Next Generation DSRs - An Analytic name is not enough

You need not always build your analytic tools, sometimes you should buy in. If the chosen application does what you need that often makes good economic sense... as long as you know what you are buying.

Let's be clear, an Analytic name does NOT mean there are any real Analytics under the hood.

For many managers, Analytics is akin to magic. They do not know how an analytics application works in a meaningful way and have no real interest in knowing. At the same time, there is no business standard for what makes up "forecasting", "inventory optimization", "cluster analysis", "pricing analysis", "shopper analytics", "like products" or even (my favorite) "optimization".  Don't buy a lemon!

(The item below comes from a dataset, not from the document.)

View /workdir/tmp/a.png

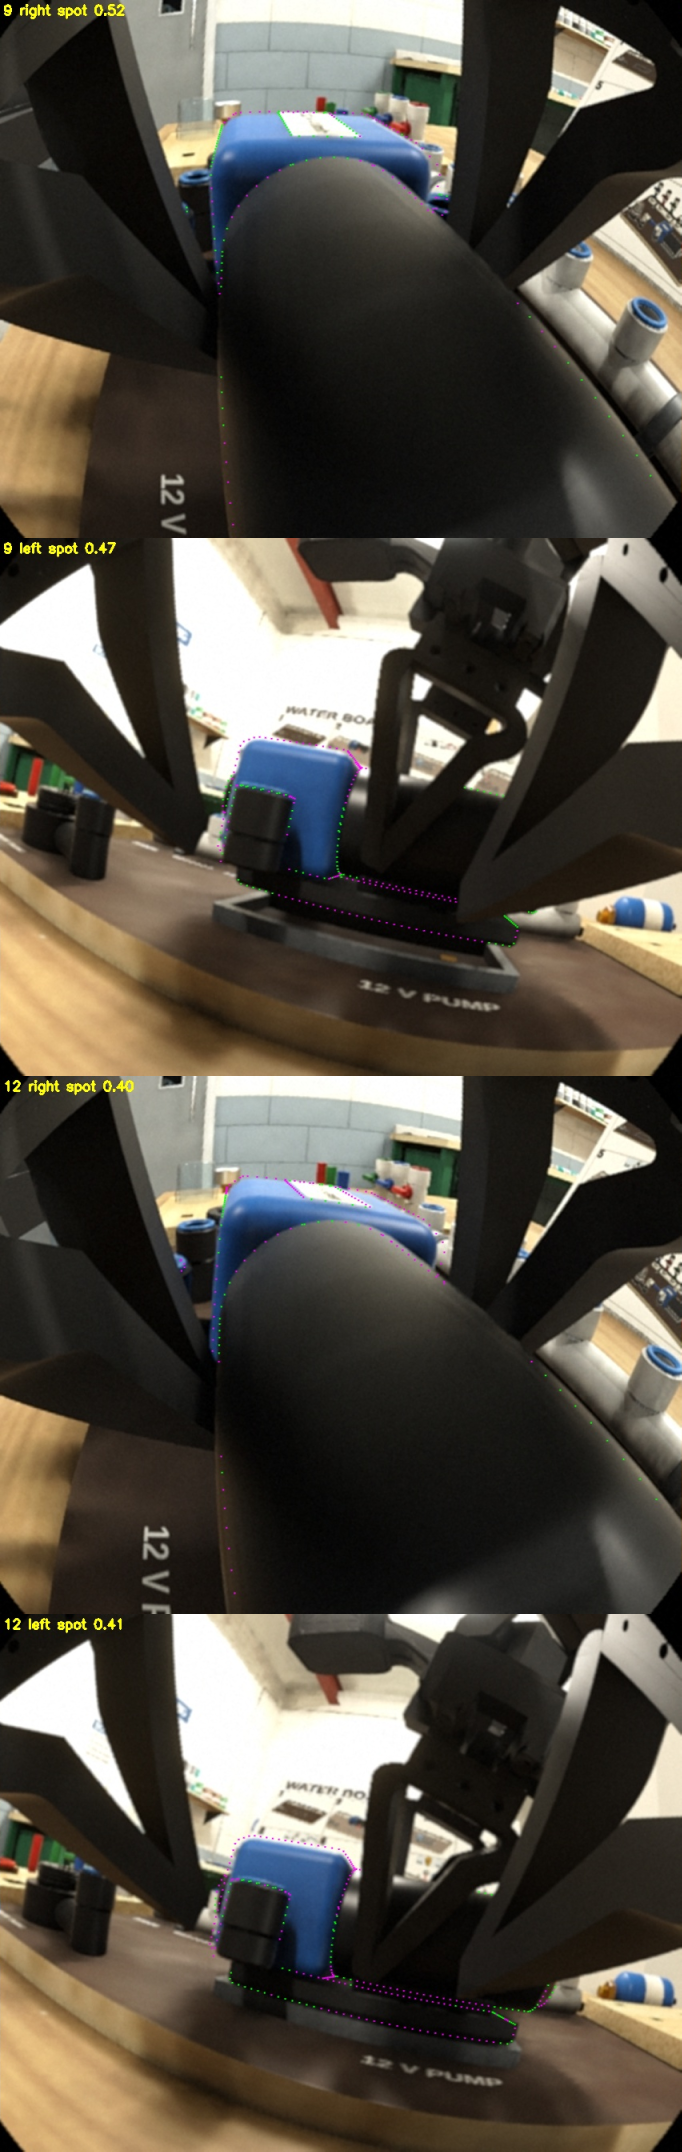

In the worst examples, there is nothing under the hood at all. One promotion-analytic tool I came across recently proudly proclaimed that you (the user) could calculate the baseline and lift for each promotion however you saw fit and then just enter the result into their system. They presented this as a positive feature, but calculating a meaningful baseline and lift is the difficult part!!

I've seen similar approaches for:
  • off-shelf alerting tools that ask you how long of a period of zero sales is abnormal (so they can report exceptions)
  • supply chain systems that need you to enter safety-stocks or re-order-points (so they can figure out when to order).  
  • assortment optimization tools that want you to input product substitution rates.
Hmmm, is a car without an engine still a car?
Many applications use pseudo-analytics. After all, how hard can it be? "cluster analysis" , that's finding groups of things right? I reckon I can figure that out, no stats required. Yeah, right, of course you can... FYI - meaningful, useful clusters may be a little more difficult. It's not that cluster analysis is particularly hard, but neither is it something you can knock together without the right tools or any statistical understanding.
Sadly, I have seen real world examples of pseudo-analytics too in pricing analytics, off-shelf alerting, demographic analyses, inventory optimization and forecasting.
The right tool for the right job. There are many good analytic applications available, but you can still make it useless if it does not suit the task you have in mind. Using a time-bucket oriented optimization program to schedule production runs with sequencing comes to mind. OK, relatively few people are going to understand that one and it's not a DSR application, but it is real, the software vendor did not come out shouting that there would be a problem and 2 years down the line that project was abandoned.

Are DSRs worse than other applications?

I think this kind of feature-optimism, is a general issue in buying any analytic app but my perception is that it is a bigger problem in the DSR space.  Perhaps because the DSR is trying to offer so much analytic functionality to so many functional areas?  Is a DSR really going to handle forecasting, pricing-analytics, cluster-analysis, weather-sensitivity-modeling, promotional analytics, inventory optimization, assortment selection and demographic analysis (note - not a complete list), all as packaged software, for $50K a year?   Not unless they can scale that investment across a huge user-base.  Some will be good, others not so much - be warned.   

Spotting a lemon

An expert in the field (with analytic and domain knowledge) can spot a lemon from quite a distance. If you do not possess one you would be wise to invest in some consulting to bolster your purchasing team. For those applications that pass the sniff-test, the proof of any analytic system is in it's performance. Define rational performance criteria, test, validate, pilot and never, ever, ever rely on a software vendor ticking the box in your RFP.